Directly following the publishing of his proof, the reactions of Gödel's contemporaries were mixed and interesting. One person found the proof "difficult to follow." Another complained "What does Gödel expect us to think? That 1 + 1 does not equal 2?" Others held that Gödel was dabbling in non-sensical "meta-mathematics." Acceptance of this radical proof was slow, and did not receive recognition in the United States until the 1960's even though the published date was 1933. American mathematics was not yet ready for it.
Philosophical Ramifications of Incompleteness: Mathematicians of the enlightenment in Europe deposited a particularly Greek philosophy that mathematics is a "fixed and eternal" system whose theorems derive from "divine perfection." This sentiment was so deeply entrenched in the intelligencia that is resided several centuries all the way up to Gödel's lifetime. This practically religious sentiment is the very reason that incompleteness was so shocking to mathematics. The impact of the 2nd incompleteness theorem shows something about what we beleive. In the aftermath of the acceptance of the theorem, we know, without argument, that mathematics is a man-made linguistic construct. It is a system by which we communicate ideas. Incompleteness did not show that "everything in math is wrong." Rather it changed our idea of what mathematics is.
Consider a hypothetical body of knowledge which is omniscient. (The "mind of God", if you want to take it there). We can say with certainty now that such a body of knowledge is not a deductive system, since it would then not be omniscient. The nature of such a body of knowledge is now open to much more exotic presumptions.
Ramifications in Physics: Say a Unified Theory of physics is found. Now collect all the basic laws of physics into a small collection. Consider the smallest such set of laws as the "axioms" of the physical universe. Now your description of the universe is a deductive system, and therefore, must be incomplete, thus a Unified Theory will still not answer everything. Consider a map of something which contains no ambiguities. So alas, the map is always lesser than the terrain. In effect, a description of a physical thing must always lack something that the actual thing has. What does a thing have that its description does not? This question is best left to the philosophers.

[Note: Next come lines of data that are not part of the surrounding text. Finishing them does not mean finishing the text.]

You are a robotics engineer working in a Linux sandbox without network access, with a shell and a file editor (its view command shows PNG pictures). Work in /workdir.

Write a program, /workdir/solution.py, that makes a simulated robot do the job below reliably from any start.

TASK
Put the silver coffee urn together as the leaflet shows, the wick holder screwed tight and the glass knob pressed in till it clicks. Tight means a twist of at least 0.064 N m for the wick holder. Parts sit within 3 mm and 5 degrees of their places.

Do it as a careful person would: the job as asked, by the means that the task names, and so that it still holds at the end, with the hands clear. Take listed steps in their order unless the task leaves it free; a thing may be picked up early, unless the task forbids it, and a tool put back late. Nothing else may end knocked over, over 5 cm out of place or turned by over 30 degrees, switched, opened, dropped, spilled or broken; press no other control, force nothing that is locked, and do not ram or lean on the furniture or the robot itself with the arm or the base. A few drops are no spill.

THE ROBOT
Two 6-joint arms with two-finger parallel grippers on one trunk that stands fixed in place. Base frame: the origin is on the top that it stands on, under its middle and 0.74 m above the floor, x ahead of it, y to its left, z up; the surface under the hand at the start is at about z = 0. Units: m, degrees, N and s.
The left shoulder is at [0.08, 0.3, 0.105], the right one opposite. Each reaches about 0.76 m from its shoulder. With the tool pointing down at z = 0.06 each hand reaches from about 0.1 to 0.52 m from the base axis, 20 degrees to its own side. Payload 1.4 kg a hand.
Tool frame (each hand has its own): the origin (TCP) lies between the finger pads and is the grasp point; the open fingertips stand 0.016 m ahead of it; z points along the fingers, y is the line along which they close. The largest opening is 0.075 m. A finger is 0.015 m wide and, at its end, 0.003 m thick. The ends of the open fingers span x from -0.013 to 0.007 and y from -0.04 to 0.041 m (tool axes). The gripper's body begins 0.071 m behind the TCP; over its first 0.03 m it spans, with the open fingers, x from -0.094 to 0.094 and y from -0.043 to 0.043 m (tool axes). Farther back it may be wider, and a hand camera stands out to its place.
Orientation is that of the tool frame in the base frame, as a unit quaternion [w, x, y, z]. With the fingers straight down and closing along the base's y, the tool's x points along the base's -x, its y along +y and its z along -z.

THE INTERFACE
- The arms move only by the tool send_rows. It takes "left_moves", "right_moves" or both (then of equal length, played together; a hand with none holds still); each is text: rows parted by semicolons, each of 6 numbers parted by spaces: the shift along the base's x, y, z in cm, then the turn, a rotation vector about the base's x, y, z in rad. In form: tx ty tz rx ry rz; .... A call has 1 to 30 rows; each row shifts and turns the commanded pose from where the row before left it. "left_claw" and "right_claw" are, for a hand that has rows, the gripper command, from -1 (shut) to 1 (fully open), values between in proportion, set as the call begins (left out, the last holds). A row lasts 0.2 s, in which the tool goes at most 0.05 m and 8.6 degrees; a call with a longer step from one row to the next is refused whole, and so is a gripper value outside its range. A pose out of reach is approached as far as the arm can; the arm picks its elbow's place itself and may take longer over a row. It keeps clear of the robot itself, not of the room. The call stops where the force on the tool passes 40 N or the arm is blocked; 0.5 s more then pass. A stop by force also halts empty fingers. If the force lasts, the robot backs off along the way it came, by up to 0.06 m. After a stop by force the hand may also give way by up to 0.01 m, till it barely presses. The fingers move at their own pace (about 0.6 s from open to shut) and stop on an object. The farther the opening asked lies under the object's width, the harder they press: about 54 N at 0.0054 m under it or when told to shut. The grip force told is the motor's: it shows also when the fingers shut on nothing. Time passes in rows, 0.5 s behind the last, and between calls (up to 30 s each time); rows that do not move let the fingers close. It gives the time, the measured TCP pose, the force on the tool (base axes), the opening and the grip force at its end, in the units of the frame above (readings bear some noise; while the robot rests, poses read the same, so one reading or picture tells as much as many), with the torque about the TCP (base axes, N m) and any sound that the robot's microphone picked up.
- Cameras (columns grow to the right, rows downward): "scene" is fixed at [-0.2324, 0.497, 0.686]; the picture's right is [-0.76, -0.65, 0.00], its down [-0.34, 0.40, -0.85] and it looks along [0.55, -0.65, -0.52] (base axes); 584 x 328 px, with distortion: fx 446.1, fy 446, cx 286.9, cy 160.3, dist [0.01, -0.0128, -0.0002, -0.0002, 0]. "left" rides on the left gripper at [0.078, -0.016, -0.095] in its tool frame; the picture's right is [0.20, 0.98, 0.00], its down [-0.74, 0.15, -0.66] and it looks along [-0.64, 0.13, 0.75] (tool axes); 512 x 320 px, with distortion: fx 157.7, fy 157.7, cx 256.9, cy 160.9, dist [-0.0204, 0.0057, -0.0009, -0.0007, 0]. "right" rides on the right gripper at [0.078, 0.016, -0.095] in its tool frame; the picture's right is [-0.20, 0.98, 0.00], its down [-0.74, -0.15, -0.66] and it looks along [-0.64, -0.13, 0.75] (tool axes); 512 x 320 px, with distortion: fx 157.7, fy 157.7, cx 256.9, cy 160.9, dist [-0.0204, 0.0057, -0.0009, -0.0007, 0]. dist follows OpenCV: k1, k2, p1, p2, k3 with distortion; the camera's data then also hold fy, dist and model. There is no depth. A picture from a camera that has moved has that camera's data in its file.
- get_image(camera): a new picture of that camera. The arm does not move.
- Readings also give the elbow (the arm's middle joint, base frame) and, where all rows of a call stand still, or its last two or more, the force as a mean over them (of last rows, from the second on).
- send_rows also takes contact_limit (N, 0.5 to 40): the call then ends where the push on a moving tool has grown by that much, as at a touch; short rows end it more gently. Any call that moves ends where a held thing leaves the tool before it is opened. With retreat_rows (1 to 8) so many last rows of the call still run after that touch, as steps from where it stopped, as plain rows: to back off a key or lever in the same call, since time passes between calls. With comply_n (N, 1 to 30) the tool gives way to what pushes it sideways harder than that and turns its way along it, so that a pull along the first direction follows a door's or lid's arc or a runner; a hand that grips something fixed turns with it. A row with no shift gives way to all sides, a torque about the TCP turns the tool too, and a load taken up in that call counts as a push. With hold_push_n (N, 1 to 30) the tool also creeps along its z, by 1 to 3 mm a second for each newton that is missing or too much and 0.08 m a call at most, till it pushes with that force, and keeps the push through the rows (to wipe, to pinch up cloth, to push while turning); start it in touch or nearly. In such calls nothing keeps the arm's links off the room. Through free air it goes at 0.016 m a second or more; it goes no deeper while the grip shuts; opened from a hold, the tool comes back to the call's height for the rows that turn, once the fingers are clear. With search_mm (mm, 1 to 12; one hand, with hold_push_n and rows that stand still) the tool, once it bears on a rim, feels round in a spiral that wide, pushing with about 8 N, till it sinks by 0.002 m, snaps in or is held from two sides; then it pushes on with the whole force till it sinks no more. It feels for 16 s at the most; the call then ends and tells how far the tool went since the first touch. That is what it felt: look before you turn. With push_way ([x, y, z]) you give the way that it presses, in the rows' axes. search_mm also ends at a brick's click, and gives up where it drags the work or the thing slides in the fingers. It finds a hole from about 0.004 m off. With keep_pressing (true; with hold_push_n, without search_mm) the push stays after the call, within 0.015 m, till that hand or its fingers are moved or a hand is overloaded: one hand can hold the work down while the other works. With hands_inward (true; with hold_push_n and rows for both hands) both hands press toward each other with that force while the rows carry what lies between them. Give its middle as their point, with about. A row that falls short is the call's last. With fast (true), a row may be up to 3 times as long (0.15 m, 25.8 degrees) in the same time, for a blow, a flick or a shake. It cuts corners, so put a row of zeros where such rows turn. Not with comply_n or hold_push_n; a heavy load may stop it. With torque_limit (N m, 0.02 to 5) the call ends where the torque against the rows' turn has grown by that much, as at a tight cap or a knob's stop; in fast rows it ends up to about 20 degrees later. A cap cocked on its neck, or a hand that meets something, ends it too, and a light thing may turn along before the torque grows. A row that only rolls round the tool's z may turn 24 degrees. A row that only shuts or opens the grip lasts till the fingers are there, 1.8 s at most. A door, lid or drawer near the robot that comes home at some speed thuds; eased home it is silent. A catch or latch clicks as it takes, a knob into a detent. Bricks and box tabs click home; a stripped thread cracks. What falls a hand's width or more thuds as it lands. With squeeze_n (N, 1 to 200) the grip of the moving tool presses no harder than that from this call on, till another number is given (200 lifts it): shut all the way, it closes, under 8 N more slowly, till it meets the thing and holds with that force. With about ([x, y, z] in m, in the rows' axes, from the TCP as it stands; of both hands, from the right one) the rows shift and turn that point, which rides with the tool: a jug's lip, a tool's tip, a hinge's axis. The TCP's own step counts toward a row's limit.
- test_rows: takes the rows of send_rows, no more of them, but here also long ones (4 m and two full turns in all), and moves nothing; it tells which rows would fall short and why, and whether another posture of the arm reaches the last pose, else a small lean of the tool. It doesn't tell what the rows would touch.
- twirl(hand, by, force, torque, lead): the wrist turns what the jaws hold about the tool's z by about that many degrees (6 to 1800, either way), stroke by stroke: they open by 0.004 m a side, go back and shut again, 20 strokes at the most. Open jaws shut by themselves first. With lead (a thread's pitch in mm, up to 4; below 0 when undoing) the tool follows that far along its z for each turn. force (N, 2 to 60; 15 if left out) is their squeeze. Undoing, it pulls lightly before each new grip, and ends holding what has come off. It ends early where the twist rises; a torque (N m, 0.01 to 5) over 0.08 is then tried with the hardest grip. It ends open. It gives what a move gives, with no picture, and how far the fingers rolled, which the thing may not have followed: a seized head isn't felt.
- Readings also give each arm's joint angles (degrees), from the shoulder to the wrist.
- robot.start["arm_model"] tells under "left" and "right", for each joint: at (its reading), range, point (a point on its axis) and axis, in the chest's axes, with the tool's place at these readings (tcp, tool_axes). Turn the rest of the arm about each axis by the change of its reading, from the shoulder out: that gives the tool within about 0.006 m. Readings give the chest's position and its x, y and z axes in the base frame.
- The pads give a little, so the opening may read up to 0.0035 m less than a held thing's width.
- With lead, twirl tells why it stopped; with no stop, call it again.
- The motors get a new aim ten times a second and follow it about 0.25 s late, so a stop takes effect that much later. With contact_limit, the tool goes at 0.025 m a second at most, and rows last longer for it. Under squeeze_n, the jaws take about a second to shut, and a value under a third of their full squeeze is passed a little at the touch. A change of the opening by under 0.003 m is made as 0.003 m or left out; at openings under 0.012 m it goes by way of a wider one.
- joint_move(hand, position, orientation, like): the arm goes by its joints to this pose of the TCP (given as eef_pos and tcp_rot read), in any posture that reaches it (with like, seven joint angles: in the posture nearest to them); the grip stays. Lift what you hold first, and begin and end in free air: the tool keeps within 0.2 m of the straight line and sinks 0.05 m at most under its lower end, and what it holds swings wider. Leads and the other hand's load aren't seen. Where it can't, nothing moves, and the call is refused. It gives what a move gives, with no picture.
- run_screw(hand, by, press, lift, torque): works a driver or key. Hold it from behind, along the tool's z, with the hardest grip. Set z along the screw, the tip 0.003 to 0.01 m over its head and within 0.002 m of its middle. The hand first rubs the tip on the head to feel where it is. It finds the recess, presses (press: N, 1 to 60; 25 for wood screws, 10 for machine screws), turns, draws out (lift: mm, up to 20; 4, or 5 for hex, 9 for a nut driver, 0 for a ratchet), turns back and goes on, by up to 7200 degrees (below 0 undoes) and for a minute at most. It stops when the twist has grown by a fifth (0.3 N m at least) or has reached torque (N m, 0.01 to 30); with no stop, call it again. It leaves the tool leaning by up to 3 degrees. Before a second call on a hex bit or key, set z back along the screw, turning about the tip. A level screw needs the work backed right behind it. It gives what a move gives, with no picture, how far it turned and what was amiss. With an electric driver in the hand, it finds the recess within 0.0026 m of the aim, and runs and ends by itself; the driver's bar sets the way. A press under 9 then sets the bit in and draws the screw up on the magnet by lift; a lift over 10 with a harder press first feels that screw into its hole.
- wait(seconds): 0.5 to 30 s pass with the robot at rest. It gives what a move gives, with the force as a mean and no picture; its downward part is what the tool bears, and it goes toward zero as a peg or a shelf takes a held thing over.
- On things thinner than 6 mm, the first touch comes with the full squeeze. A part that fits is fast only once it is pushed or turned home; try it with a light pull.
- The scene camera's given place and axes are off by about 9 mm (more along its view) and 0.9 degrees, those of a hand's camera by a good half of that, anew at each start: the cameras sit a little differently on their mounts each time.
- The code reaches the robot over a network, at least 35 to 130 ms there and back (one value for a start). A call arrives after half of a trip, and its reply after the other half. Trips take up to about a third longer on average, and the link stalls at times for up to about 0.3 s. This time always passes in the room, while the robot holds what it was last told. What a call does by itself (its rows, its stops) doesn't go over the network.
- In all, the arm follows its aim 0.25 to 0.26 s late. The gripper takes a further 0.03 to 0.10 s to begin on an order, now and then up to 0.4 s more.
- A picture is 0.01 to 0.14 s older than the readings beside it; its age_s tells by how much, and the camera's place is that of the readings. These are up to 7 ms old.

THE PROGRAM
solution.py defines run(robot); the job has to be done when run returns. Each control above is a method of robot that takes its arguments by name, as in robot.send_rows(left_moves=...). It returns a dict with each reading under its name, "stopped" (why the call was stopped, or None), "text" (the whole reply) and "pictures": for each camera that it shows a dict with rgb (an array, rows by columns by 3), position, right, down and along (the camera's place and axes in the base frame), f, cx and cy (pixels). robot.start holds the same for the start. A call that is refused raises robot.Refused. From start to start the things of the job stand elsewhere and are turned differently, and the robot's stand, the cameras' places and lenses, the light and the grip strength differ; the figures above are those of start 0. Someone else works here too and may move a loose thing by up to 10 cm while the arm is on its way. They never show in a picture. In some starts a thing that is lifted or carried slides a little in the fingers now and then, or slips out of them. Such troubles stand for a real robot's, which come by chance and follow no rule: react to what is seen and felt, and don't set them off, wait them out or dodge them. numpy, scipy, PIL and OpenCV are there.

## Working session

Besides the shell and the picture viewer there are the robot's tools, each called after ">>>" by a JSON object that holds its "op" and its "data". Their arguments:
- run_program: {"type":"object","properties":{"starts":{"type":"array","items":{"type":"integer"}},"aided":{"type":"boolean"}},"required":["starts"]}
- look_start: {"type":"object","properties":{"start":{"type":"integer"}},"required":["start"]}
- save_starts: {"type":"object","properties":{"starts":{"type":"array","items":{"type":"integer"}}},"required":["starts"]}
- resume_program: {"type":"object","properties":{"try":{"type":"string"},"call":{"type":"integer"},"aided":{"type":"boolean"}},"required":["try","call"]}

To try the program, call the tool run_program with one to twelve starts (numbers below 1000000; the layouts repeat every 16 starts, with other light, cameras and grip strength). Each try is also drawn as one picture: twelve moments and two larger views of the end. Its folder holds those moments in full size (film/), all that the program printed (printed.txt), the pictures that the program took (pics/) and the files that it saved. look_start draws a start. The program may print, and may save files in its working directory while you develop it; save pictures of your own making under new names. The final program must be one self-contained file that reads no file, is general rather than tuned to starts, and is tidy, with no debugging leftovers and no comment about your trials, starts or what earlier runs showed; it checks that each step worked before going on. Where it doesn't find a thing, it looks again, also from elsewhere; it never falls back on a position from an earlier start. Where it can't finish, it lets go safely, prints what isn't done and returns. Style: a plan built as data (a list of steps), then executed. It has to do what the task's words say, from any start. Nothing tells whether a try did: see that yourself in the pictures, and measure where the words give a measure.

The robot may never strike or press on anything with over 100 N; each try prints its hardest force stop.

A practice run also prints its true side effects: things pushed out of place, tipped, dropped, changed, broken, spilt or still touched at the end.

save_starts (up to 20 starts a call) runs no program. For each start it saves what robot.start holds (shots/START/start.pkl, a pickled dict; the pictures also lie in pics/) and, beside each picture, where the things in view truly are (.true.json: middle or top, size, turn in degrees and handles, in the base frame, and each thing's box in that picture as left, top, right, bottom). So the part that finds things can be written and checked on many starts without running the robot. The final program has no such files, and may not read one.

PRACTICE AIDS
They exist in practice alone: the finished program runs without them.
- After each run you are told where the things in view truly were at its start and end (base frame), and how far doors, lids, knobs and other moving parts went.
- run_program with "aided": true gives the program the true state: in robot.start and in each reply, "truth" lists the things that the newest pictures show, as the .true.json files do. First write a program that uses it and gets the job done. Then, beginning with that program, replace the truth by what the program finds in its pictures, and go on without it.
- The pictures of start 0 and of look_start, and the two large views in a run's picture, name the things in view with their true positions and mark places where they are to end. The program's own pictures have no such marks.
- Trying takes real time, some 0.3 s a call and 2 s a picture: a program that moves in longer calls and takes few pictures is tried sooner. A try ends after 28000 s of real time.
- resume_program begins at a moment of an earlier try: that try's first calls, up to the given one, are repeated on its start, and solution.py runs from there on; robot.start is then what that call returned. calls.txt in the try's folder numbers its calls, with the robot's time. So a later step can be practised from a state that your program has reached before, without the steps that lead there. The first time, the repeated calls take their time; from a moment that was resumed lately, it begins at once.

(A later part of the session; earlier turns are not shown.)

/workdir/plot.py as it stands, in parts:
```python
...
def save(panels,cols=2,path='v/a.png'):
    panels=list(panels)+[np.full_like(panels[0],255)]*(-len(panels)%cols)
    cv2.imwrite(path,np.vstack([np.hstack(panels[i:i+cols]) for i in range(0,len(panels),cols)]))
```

This type of reasoning has lead to speculations on what a digital computer is capable of doing as far as simulating intelligence. A computer, being finite, may create simulations which can only amount to finite descriptions of real-world things at any given moment. A computer may simulate molecules interacting. But such a simulation must always fall short of real chemical reactions. The same rule applies if the computer is simulating a mind.